Mentre al cinema spopola l’agnizione adolescenziale di Paolo Sorrentino, che draga l’anima partenopea tra privato, pubblico e santità, allo stadio che del D10S porta il nome la rosa di Spalletti può seriamente tornare a competere per lo scudetto: o forse poteva, andasse effettivamente in porto la trasvolata atlantica di “Lorenzo il magnifico”. Perché la perdita di Insigne non sarebbe facilmente assorbita, più a livello spirituale che tecnico (Elmas è cresciuto molto, Ounas l’uomo lo salta): se il “tir’a’ggir” – marchio di fabbrica del piccolo fantasista – non lampeggerà più sotto la curva B, non ne risentirà solo la Nazionale campione d’Europa.
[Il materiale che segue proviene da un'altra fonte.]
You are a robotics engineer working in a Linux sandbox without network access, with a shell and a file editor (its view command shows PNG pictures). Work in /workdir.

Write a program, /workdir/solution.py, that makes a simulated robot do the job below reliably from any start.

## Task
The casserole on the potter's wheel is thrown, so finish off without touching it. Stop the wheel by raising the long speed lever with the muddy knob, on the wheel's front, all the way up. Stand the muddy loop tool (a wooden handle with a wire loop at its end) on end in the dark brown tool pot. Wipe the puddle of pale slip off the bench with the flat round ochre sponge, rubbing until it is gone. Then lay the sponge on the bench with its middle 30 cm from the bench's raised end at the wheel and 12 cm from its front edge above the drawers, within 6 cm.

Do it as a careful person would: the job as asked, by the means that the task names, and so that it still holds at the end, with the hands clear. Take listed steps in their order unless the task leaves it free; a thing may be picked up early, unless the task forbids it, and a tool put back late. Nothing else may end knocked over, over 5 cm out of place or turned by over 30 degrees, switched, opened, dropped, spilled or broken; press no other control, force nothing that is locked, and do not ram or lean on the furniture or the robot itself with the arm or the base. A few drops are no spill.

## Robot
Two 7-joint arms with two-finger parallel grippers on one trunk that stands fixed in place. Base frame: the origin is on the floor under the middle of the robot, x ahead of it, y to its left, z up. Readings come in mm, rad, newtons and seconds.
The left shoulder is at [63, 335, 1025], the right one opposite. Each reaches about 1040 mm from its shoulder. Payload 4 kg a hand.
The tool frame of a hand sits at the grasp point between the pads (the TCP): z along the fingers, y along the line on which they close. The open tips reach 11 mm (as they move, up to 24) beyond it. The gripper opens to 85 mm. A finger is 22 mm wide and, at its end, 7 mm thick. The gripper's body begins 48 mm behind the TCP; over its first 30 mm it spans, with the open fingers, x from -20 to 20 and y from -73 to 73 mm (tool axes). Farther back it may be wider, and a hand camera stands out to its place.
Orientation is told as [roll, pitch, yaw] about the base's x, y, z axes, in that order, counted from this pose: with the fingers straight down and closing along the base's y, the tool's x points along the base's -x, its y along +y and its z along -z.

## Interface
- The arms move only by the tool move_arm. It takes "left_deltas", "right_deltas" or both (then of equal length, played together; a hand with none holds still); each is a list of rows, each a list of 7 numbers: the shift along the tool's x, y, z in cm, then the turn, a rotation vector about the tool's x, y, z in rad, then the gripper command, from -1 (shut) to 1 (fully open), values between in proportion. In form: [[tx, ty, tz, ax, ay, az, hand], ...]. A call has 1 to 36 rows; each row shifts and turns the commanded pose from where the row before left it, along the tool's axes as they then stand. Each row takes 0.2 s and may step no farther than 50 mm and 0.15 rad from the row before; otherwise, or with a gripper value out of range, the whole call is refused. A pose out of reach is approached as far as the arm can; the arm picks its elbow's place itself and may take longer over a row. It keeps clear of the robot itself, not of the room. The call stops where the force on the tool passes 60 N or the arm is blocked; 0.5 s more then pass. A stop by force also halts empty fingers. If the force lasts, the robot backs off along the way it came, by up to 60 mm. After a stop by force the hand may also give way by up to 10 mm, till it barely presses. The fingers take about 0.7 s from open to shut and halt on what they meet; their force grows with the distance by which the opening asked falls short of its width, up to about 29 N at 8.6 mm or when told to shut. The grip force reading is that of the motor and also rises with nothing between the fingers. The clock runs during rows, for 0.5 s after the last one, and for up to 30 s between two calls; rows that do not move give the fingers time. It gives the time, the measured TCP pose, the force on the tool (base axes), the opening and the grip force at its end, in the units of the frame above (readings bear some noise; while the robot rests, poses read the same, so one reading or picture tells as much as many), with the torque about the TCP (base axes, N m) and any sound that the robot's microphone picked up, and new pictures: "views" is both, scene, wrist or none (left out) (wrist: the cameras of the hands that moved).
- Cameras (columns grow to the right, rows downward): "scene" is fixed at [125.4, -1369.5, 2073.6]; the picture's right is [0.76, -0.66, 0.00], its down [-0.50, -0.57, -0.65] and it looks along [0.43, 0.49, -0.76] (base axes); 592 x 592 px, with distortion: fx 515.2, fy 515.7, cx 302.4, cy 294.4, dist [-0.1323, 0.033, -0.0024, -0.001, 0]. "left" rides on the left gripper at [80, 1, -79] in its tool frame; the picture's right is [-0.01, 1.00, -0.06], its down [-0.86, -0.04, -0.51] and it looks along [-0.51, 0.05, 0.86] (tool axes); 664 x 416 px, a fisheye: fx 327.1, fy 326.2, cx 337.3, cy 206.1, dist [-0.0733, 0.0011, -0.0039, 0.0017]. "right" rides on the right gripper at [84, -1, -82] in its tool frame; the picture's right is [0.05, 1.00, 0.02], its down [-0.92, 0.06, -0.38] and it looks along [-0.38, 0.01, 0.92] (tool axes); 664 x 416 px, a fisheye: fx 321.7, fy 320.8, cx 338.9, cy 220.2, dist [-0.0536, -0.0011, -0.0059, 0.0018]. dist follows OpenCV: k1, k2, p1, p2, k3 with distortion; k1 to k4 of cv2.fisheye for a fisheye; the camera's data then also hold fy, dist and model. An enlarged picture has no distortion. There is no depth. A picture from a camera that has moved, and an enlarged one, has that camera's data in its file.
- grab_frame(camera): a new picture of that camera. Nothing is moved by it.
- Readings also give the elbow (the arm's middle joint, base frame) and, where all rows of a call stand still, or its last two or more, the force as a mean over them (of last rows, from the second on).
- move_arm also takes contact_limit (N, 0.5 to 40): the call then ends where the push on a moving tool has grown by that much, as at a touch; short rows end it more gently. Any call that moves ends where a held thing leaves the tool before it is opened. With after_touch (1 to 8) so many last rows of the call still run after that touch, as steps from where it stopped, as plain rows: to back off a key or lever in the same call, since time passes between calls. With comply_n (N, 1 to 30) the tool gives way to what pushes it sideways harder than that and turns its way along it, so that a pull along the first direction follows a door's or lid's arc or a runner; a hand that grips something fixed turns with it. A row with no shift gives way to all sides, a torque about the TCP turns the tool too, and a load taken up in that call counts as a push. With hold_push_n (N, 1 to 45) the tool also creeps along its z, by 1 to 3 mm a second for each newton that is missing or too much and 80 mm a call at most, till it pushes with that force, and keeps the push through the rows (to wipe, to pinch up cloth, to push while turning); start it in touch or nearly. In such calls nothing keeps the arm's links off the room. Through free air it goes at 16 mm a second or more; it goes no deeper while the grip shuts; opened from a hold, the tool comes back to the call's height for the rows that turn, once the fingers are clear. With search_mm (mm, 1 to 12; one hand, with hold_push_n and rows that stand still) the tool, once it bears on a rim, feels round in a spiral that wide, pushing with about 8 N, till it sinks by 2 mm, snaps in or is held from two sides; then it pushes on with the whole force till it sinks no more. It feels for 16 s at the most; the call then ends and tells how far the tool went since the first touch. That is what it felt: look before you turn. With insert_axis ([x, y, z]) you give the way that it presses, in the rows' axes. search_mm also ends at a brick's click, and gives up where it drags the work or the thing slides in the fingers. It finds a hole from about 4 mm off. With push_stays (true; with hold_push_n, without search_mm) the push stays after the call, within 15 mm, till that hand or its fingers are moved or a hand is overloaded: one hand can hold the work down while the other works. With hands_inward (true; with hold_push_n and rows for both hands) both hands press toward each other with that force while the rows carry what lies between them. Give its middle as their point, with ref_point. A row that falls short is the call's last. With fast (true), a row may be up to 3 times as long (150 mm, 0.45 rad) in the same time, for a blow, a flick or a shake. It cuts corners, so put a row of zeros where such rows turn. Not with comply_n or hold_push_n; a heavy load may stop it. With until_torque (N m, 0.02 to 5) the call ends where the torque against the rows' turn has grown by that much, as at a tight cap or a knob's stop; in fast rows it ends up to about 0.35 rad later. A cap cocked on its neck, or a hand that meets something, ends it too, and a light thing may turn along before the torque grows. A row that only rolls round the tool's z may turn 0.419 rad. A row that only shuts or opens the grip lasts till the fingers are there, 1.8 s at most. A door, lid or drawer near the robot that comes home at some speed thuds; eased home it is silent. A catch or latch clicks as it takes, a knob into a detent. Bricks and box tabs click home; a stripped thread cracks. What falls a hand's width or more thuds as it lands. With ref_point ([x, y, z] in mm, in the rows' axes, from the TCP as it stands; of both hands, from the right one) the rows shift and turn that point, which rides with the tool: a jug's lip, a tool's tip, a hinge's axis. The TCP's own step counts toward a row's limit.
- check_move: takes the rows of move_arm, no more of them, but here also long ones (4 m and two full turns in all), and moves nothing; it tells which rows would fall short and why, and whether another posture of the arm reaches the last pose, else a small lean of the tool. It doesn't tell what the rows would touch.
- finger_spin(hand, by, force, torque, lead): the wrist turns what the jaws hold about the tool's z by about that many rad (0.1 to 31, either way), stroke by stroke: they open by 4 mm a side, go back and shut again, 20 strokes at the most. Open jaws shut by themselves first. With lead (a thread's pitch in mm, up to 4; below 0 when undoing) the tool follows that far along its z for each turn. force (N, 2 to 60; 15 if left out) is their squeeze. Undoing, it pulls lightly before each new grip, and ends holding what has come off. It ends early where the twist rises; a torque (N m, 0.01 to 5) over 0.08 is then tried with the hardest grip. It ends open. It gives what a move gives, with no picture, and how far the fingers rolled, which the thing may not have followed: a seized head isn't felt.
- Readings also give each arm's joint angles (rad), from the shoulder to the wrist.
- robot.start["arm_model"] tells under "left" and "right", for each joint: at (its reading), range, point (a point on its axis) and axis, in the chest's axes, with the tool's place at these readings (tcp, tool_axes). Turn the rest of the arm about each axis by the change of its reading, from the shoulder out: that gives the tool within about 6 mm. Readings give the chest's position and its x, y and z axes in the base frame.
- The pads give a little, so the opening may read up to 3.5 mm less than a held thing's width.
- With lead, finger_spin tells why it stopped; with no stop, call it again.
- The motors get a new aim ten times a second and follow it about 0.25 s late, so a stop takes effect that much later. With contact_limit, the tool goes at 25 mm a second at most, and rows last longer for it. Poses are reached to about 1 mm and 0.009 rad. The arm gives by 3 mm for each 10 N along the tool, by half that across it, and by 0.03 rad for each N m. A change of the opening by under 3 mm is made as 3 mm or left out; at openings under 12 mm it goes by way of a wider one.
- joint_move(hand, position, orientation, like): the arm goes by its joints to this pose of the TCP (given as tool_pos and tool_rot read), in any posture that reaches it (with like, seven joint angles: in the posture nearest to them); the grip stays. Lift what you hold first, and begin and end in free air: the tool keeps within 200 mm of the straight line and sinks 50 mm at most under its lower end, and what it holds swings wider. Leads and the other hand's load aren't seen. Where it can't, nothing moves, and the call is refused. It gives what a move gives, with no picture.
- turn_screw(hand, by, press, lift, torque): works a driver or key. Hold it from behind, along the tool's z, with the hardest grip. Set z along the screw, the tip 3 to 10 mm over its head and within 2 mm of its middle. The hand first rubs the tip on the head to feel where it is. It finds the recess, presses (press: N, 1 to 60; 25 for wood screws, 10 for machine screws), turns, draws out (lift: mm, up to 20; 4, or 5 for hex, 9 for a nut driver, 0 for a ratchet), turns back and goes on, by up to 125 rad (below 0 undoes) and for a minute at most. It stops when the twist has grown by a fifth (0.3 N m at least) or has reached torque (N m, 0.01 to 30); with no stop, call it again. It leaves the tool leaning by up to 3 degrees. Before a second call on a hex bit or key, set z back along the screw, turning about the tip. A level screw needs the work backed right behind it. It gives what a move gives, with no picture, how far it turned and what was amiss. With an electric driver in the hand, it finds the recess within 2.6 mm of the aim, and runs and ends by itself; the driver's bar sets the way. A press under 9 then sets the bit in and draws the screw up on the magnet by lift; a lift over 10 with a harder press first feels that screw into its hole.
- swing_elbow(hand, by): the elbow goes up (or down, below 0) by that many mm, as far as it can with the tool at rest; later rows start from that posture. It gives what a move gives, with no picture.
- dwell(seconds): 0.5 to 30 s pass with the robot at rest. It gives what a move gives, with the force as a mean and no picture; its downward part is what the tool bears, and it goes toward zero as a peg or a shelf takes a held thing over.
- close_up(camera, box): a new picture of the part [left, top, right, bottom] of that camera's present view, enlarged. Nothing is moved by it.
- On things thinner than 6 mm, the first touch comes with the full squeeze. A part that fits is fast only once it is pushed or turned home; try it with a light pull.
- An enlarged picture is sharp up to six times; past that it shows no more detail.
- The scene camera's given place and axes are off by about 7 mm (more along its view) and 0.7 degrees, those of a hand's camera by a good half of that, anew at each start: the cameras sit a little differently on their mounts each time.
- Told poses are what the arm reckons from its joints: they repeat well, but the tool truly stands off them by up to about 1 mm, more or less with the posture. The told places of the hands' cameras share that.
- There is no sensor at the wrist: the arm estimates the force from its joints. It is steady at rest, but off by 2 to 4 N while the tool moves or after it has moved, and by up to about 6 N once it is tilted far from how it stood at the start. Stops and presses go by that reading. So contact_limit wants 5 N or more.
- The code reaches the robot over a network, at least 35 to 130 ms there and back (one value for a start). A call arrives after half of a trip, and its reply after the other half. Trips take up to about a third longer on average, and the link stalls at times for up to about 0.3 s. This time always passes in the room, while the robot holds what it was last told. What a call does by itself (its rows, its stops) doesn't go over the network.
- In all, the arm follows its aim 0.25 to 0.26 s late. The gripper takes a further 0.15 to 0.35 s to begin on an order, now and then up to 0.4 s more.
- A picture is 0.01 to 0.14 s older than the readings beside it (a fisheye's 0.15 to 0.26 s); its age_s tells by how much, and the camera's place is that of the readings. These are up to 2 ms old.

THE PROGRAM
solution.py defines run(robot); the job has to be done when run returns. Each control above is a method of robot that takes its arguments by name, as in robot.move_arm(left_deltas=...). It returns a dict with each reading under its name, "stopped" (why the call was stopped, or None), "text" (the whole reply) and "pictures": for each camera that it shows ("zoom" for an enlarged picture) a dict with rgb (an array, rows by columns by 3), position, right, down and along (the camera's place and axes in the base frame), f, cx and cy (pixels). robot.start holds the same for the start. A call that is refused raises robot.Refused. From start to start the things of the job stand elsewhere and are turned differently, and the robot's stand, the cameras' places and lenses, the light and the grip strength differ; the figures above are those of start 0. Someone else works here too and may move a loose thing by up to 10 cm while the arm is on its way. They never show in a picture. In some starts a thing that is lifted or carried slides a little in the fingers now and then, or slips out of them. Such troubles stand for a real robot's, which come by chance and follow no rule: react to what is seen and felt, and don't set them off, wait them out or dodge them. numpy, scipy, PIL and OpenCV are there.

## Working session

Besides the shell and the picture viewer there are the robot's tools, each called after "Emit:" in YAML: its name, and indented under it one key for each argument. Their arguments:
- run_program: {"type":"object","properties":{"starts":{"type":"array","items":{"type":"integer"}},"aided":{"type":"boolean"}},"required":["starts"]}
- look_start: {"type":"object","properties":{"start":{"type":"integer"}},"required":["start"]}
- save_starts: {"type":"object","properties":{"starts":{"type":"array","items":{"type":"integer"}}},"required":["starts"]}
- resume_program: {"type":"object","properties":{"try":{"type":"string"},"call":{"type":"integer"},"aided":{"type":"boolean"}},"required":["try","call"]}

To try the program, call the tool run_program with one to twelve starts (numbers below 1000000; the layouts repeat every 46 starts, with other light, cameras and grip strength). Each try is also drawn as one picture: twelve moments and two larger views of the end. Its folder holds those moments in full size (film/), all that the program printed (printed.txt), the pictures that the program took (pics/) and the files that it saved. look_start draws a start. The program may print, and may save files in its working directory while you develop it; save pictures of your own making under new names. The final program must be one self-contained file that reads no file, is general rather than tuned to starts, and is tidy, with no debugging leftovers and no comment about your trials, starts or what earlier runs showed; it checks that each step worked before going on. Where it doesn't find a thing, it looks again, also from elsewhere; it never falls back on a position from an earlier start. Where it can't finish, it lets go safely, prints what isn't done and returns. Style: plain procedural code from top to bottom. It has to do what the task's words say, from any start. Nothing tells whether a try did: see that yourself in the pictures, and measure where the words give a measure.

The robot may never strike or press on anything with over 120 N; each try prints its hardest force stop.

Maradona, quello imprescindibile, è un’impronta digitale nella maglia, nei tribunali argentini si scatena la faida per la sua eredità: lotta come una leonessa la figlia Dalma, la sorella Gianina è presa dall’addio al calcio del marito Sergio Aguero. Una volta, i fratelli Maradona (c’era pure Raul, “el Lalo”) giocarono pure assieme, a Granada: ma fu l’unica. Poi dal Giappone Hugo tornò a Napoli, stabilendosi nel matrimonio con Paola Morra senza più fuggire. Così come il nipote Diego Armando junior ora allena il Napoli United, “el Turco” aveva anche provato a imbastire una scuola calcio, prima di accettare la candidatura a consigliere comunale in una lista civica a sostegno di Catello Maresca (centrodestra): slogan, “solo Napoli Capitale ha un Maradona per rifare grande la città”. Tutto, pur di dimenticare i lazzi del periodo ascolano, quando abitava al campetto di Villa Pigna e tutti dicono di aver calciato qualche pallone Tango assieme al più celebre fratello.
Di Insigne, Hugo diceva che “dovrebbe firmare a vita, Diego lo vorrebbe”: invece il simbolo se ne va a Toronto per i soldi, tanti soldi, l’anno prima dei Mondiali, il mese di mezzo scudetto, il giorno in cui anche il Maradona più napoletano o’veramente non c’è più. Oggi, il tumulto interiore tra gli altari dei Quartieri Spagnoli da sceneggiata diventa tragedia: da qualche parte in sala, Fabietto Schisa, lo zio Renato Carpentieri, Armando il contrabbandiere e pure la signora Gentile (per tacere della Baronessa) non sanno a quale santo De Filippo votarsi.